穿った視方をする者なら"あざとい"と思うかもしれないが、アイにとっては……そして、恐らく楓にとっても心の底から『悪いのは自分だから、相方には何の咎もないことを分かって欲しい』と思っていた。
謝罪からどれくらいの時間が経ったか。
「頭を上げてくださいな」
静まり返った六百余名を代表するように、塔子が言う。
「確認ですが、アイさんの心は男ということでいいのですわよね?」
「はい」
中学生たちがざわめくが、それも当然か。
「では恋愛対象は、女の子なのですわよね?」
「……はい」
楓としばし見つめ合った後でそう答える。
昨晩の告白についてだけははぐらかしたのだが、見る者がよっぽど鈍くない限りはこの態度でモロバレだろう。
「女の子と、中身はともかく体は女の子の恋愛……無罪ですわ!」
「そんな軽くていいのかよ!? つうか判断基準からして間違ってるだろ!」
――それ以前に、俺が(ダンジョン内以外は)いつでもどこでも男に戻れるってことを本当に分かってるよな?
ともあれ、塔子ではダメだ。
「晃、晃はどう思いますか!?」
アイはもう一人、塔子と同じくらいに情を移している少年に水を向ける。
「……そ、そんな……信じられないよ」
晃は目を見開き、わなわなと震えているが無理もない。
彼にはさんざん女の子として身体的接触を図ってしまったのだ。
いわば少年の純情を弄んだも同然。
晃としては決して許すことなどできないはずだ。
「アイさんが……アイさんが楓さんと付き合い始めていたなんて!」
そっちかよ!
「うぅ。

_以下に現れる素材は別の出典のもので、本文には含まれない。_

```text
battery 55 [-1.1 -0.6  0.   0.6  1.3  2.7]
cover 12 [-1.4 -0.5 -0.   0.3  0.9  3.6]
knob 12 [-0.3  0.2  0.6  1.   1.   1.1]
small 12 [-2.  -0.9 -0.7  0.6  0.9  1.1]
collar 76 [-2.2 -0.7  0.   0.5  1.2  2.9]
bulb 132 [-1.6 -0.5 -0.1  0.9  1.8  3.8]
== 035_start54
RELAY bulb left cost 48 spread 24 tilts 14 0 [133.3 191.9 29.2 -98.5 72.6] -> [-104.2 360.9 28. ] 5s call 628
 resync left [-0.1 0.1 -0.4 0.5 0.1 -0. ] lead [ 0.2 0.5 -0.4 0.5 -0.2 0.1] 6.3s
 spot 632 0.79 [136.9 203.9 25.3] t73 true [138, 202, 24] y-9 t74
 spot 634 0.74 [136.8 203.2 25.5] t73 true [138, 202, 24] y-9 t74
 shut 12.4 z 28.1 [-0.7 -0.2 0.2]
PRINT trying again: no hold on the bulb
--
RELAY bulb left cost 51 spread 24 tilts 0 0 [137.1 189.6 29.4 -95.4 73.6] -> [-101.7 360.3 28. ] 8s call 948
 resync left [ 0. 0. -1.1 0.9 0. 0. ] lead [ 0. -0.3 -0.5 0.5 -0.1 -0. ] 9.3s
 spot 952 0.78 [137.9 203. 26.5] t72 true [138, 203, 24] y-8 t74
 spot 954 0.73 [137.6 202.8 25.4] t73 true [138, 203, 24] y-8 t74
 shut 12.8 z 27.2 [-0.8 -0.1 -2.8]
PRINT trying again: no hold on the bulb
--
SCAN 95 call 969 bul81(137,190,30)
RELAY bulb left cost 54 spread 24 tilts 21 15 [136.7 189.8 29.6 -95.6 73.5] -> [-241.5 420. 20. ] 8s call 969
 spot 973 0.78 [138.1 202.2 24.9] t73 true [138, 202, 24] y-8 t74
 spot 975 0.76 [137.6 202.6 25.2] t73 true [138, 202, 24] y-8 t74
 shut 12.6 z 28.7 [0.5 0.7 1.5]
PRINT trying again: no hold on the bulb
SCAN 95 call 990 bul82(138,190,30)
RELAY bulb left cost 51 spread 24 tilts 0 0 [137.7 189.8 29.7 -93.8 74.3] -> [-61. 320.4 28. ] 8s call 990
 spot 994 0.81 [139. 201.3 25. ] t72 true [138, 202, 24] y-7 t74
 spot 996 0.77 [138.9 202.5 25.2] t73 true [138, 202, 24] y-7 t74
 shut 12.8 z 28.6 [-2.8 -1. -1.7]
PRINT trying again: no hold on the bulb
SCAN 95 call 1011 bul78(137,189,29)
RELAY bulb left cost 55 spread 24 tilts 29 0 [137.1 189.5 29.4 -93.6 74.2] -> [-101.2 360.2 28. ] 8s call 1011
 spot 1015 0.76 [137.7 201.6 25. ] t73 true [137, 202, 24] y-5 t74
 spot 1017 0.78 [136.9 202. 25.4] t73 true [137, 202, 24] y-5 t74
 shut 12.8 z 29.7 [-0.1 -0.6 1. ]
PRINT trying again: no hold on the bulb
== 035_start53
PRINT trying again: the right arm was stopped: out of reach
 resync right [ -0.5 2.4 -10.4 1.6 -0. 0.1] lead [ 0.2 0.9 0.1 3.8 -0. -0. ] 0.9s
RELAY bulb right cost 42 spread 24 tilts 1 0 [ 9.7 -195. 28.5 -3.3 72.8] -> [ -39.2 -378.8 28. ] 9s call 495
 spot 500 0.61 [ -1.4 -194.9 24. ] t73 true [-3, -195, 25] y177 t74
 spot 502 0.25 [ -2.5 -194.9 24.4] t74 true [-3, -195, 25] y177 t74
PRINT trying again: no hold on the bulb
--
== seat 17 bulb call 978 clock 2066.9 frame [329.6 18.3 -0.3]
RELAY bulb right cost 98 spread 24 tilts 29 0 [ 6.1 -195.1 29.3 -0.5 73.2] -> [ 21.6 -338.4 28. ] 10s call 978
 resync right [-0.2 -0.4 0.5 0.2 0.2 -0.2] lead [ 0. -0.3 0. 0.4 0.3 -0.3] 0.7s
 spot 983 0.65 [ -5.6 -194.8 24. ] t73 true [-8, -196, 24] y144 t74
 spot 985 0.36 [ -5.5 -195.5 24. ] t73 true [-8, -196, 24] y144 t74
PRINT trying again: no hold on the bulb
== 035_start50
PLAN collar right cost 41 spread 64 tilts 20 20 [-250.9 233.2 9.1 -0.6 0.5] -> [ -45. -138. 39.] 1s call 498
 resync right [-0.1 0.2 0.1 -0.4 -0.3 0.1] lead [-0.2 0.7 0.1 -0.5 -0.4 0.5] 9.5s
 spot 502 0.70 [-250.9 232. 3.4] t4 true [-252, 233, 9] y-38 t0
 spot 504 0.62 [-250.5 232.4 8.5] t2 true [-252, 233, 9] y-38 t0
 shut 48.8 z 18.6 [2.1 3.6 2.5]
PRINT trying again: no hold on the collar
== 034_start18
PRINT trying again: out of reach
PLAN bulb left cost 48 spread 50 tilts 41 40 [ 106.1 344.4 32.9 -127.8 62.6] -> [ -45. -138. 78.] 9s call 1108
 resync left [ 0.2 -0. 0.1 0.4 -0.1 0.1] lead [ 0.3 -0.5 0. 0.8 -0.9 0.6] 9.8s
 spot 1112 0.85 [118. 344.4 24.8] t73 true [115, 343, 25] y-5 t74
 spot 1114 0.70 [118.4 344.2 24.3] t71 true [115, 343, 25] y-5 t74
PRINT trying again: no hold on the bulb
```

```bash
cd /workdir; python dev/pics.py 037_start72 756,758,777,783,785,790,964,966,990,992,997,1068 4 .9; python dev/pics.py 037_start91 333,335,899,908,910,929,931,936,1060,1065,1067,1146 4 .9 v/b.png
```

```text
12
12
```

アイさんの心が男で恋愛対象が女の子だというなら、僕はもう諦めるしか……い、いや。僕もアイさんのように女の子の体になれば、もうワンチャンが……」
あれ? コイツ等ってこんな性格だったっけ?
俺の正体を聞いて気が動転してるだけ……だよな?
「ちょっといいか?」
色々と脱線気味のなか、一人の女生徒が手と声をあげる。
たしか子都といったか。
可愛い外見と裏腹に乱暴な言葉遣い。
そして楓に体操着を貸せるくらい薄い胸が印象的で――『合宿所の大広間』に居て、有賀を殺すような目で睨んでいた子だ。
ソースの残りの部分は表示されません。